Segundo ele, a procura era pequena, pois as cidades recebiam diariamente leite fresco diretamente de produtores e fornecedores regionais (cada colono “tinha a sua vaquinha”). Até em Curitiba, ainda em 1945, o leite era recebido diariamente pelas “carrocinhas”. Foram contatados, então, os países vizinhos, principalmente a Argentina, grande produtor agrário, mas ali também não havia mercado para o produto. Sem outra alternativa, a fábrica foi fechada em 1928.
Mas aquele povo empreendedor não se deu por vencido. Logo a seguir alguém teve a idéia de fabricar um medicamento, o fortificante chamado “Limacal”. Era feito de suco de limão, cal orgânico e cacau. Granulado, tinha sabor agradável. Era fornecido em vidros próprios, de 100 gramas. Mas também não deu certo, a procura foi pequena, e logo a fábrica foi fechada.

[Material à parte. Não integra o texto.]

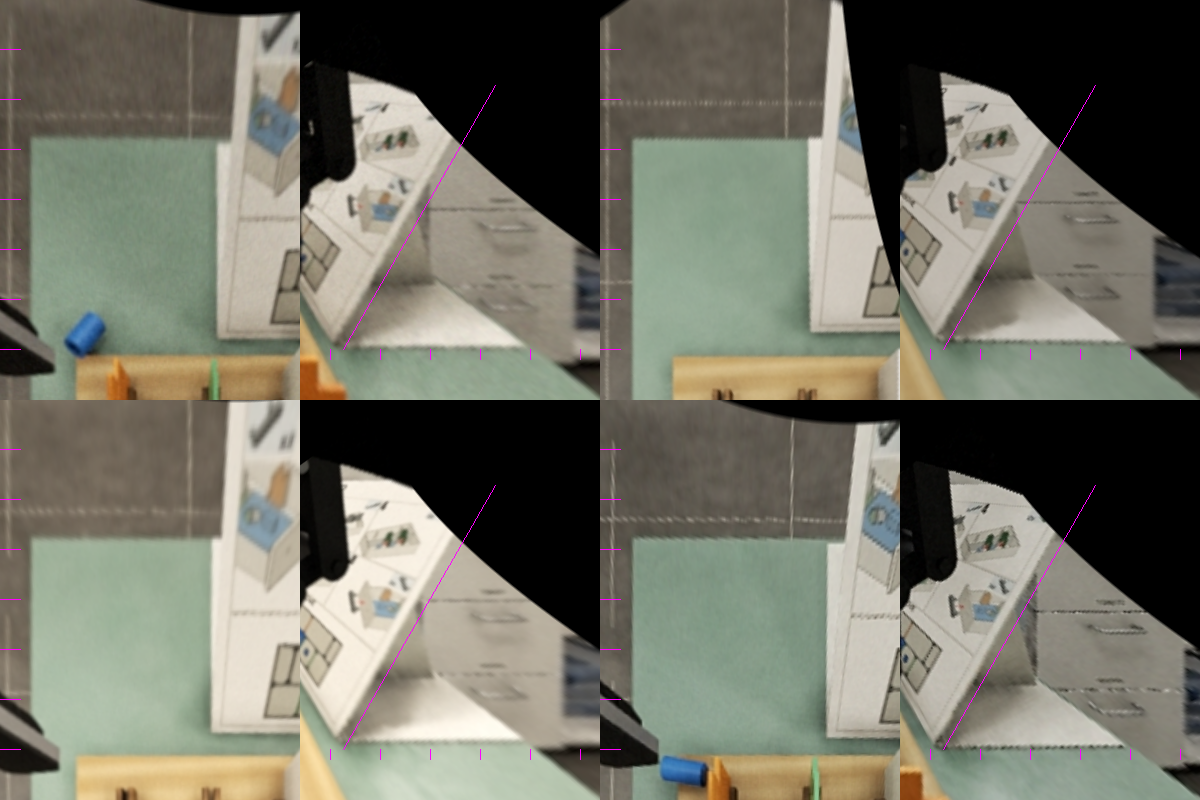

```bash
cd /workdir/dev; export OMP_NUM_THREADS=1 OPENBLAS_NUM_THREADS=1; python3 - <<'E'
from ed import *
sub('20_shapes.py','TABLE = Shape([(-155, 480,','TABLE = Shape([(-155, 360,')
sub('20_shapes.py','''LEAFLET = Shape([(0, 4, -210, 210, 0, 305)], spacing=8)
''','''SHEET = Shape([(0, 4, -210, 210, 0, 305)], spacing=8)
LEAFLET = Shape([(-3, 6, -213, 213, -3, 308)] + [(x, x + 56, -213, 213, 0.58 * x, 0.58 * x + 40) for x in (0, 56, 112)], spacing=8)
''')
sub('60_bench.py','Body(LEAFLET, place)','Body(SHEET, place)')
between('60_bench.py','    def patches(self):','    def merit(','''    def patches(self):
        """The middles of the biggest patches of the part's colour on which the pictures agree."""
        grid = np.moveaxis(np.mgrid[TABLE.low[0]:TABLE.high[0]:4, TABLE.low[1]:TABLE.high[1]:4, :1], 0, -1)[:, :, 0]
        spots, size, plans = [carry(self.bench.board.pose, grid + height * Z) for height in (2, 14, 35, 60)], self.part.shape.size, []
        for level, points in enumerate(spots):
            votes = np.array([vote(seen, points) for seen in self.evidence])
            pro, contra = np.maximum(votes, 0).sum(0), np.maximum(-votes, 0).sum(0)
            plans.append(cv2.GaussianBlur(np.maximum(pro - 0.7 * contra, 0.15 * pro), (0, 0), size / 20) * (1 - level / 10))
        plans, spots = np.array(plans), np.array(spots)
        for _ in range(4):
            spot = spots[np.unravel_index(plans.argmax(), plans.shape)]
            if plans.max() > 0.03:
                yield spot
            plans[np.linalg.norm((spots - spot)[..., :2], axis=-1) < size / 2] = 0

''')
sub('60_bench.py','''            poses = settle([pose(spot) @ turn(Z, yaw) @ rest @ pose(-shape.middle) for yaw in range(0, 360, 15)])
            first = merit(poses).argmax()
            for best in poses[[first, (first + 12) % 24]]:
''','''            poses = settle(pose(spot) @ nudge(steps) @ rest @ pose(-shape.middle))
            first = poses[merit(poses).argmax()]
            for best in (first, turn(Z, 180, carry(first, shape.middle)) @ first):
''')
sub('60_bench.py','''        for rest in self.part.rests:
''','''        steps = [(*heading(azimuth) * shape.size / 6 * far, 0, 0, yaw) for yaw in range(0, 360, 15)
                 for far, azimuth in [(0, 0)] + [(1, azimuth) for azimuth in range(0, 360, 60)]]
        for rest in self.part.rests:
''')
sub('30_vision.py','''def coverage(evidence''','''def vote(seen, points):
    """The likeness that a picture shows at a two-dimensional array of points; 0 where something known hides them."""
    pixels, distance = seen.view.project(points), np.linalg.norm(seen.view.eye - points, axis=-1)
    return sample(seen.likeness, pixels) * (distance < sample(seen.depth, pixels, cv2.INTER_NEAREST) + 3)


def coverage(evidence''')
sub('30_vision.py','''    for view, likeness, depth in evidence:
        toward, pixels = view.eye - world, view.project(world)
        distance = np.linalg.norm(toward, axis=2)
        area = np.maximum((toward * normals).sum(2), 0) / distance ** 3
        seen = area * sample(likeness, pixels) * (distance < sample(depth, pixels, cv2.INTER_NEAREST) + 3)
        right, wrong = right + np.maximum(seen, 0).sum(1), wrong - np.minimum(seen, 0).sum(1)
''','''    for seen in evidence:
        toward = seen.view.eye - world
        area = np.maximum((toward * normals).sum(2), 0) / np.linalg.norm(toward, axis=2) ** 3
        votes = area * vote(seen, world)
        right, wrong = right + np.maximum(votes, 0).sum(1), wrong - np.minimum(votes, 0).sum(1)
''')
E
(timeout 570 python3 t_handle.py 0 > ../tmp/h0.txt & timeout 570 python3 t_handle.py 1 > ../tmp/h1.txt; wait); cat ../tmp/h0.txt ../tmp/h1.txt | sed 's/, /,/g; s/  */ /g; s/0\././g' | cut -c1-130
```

Os próximos proprietários, Otto e Rudolf Renard, pai e filho, iniciaram uma fábrica de cola fria com a cal mineral. A indústria funcionou com o nome de “Incola S/A – Indústrias Renard de Cola e Lacticínios”, com sede em Pouso Alegre, sul de Minas, mas também não permaneceram por muito tempo, vendendo a indústria para dois irmãos, os Farias, de Minas Gerais, a quem se juntou um farmacêutico de Curitiba, Máximo Kopp, permanecendo até 1950. Então os mineiros venderam o inventário da fábrica de cola para a firma americana “Alba S/A”, permanecendo as edificações e o terreno, e em 1955 foi tudo vendido, a Alba S/A não se interessando e se mudando para Curitiba. A fábrica de cola continuou em escala pequena e os mineiros ofereceram tudo ao seu gerente, J.J.Enns, em condições bastante favoráveis, aceitando ele a oferta. A firma funcionou, então com a denominação de “Indústria Química Indaial”, de J.J. Enns, até 1960, que diversificou a produção com tintas para madeira, goma arábica, vernizes para assoalhos e um fortificante para gado, o “Salmin”. Em uma construção anexa foi aberta uma pequena fábrica de minimotores sob a denominação de “Fábrica de Motores e Aparelhos Elétricos Edi”, de Enns & Dreer Ltda. Fabricante de motores monofásicos, aparelhos para limpar relógios, ventiladores, afiadores de lâminas overlock e outros para a indústria de malhas. Em 1960, com a doença de Enns, a fábrica foi fechada. Com seu falecimento, dois anos depois, a fábrica foi alugada e ali se estabeleceu um depósito de madeiras, por pouco tempo, e logo a seguir, uma pequena malharia, W.Weege (da qual hoje temos conhecimento do progresso). Depois, a malharia Flamingo, a Confecções Magdalena e uma fábrica de palmitos em conserva, que não durou muito. Hoje funcionam uma marcenaria com loja de antigüidades e uma serralheria.
Estas linhas bem reproduzem o empreendedorismo do nosso imigrante, a quem devemos muito do progresso de nosso Brasil.